Will Wilkinson has a good anti-conflationist piece on Rand, here. (CHT Charles Johnson.) I posted the following quibble:
Excellent piece (and on related points see also my posts Ayn Rands Left-Libertarian Legacy and Ayn Rand and the Capitalist Class); but I think I disagree with you about the benevolent-universe premise; when she says that success is metaphysically normal, I dont think she means this to entail that success (or even the possibility of success) is statistically normal. Admittedly I think she perhaps sometimes slides from the former to the latter in her later writings (as in her changing views on charity); but if so, that was a mistaken inference and doesnt impugn the principle itself. By analogy (to make a Michael Thompson-y point): even if some plague caused most lions to be born with three legs, it would still be true that the lion is a four-legged animal or that being four-legged is normal for lions.

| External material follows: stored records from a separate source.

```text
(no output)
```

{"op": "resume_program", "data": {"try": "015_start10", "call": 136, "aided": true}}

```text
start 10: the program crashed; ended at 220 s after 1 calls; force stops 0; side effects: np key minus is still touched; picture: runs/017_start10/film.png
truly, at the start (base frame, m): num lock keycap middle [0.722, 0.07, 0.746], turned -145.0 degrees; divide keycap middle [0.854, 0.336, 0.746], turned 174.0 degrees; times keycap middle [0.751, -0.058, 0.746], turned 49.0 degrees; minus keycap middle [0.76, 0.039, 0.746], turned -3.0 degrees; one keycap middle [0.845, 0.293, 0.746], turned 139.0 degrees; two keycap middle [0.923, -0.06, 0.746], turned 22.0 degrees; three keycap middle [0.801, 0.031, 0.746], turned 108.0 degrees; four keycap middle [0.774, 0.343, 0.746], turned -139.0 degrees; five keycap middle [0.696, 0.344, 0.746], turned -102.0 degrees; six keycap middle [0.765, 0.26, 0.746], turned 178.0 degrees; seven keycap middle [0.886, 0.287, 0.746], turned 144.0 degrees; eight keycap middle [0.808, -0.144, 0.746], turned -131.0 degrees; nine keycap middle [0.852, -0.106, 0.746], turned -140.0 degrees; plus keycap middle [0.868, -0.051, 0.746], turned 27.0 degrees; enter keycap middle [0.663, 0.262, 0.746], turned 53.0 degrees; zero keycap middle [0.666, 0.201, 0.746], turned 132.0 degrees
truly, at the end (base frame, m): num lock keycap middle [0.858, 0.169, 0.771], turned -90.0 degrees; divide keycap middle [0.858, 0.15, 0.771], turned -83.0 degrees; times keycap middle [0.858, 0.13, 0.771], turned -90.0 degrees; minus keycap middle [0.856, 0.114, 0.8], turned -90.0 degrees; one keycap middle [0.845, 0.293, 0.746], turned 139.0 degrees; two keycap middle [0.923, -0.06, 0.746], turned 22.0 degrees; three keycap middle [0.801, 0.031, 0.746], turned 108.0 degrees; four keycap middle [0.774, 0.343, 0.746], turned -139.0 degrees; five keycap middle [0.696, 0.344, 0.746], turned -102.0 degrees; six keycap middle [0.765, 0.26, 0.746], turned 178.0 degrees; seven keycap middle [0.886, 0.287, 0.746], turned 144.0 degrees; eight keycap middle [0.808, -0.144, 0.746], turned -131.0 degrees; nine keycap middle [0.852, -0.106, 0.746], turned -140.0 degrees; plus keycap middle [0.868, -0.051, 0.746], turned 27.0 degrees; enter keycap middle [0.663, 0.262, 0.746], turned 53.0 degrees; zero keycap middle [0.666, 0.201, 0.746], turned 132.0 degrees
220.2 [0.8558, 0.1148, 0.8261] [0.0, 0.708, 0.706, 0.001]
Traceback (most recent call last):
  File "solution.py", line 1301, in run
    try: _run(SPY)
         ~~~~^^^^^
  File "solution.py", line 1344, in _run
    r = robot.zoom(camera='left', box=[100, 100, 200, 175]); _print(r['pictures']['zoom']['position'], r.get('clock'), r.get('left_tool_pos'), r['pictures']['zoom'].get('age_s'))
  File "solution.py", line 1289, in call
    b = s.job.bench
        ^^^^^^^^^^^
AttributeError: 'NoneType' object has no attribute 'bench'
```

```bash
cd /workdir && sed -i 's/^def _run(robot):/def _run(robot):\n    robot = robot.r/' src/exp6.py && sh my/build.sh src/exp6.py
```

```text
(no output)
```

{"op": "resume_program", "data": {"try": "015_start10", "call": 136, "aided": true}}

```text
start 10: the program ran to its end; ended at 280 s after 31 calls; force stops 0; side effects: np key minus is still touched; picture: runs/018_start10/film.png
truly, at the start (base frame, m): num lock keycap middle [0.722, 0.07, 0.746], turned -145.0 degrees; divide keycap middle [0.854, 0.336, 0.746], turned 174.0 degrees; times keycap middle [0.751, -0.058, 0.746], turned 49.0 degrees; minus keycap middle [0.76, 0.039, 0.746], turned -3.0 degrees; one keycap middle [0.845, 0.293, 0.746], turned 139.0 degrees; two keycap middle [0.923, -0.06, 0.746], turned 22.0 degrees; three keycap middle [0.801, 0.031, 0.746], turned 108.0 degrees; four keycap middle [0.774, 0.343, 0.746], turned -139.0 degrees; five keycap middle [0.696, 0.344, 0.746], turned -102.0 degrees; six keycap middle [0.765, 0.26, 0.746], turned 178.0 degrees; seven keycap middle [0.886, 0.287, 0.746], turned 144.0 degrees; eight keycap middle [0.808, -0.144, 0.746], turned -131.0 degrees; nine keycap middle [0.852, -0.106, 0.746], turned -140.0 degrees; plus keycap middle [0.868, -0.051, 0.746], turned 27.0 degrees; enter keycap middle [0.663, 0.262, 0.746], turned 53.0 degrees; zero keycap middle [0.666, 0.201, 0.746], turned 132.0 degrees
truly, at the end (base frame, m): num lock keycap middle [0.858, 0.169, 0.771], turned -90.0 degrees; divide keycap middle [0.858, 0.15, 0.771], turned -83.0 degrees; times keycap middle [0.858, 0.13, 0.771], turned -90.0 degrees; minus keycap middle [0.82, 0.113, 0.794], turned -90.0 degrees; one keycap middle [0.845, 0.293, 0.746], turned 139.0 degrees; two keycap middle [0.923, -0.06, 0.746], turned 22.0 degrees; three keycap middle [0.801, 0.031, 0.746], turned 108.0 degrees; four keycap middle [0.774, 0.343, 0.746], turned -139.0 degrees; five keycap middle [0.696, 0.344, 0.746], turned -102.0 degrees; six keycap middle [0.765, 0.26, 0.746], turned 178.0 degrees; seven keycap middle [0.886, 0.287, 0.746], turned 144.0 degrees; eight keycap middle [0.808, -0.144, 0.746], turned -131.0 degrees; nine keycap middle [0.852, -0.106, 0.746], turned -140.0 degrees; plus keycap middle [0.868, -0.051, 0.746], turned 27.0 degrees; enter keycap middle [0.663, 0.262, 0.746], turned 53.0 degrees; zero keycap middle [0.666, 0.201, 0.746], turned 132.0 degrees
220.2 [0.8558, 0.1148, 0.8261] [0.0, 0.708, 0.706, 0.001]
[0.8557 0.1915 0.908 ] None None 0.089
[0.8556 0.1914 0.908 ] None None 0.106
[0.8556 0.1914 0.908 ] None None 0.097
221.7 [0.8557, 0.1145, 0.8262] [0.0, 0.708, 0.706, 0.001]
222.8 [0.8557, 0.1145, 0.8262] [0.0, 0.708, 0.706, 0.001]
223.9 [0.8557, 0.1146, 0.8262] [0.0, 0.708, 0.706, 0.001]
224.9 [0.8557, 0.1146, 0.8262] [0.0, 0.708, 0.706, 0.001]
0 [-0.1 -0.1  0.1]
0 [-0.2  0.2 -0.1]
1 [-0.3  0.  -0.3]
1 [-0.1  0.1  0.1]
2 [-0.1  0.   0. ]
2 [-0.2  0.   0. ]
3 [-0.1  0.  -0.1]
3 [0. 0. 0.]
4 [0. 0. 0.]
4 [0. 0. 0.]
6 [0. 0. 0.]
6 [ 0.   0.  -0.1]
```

But what if the plague affected the lions’ genetic code so that future generations of lions would also be born with three legs? 😛
I’m still thinking of (or wondering about – you leftists suck) Ayn wetting her panties seeing the American Soldier being flung into space and thinking that was a WIN for the Hu-man.
Rand had a lot of bizarre contradictory beliefs.
Tracy
Re: benevolent-universe
Did Ayn Rand ever have a dancing plastic bag moment?
http://www.youtube.com/watch?v=xu8_8TJC9E8
Here are better Rocket Ships for you bloggers.
http://www.youtube.com/watch?v=UDXjnW3nIWg
http://www.youtube.com/watch?v=sYrgHju3d-E
Wilkinson wrote: “Her best novel, We the Living, is best precisely because she had yet to philosophically suppress her tragic instincts.”
Yeah, I think that pretty much sums up why I appreciate We the Living so much more than Fountainhead or Atlas. Now what that that says about me and my own world view…
I admit: I’ve only read a portion of Michael Thompson’s paper, but I would like to try to clarify something.
He seems to be making a point analogous to Kant’s–that existence is not a predicate. He seems to be saying that form of life is not a predicate, but instead, it interweaves through everything we can possibly express.
I see how that means that we should consider justice-less-ness a deficit in the human form of life. But, I don’t see how that means that we should aim for some idealized version of justice. Shouldn’t we instead aim to make singular steps towards the idealized version of justice? Can’t we only hope to move in the direction of justice? Does it make sense to aim at grasping/possessing justice?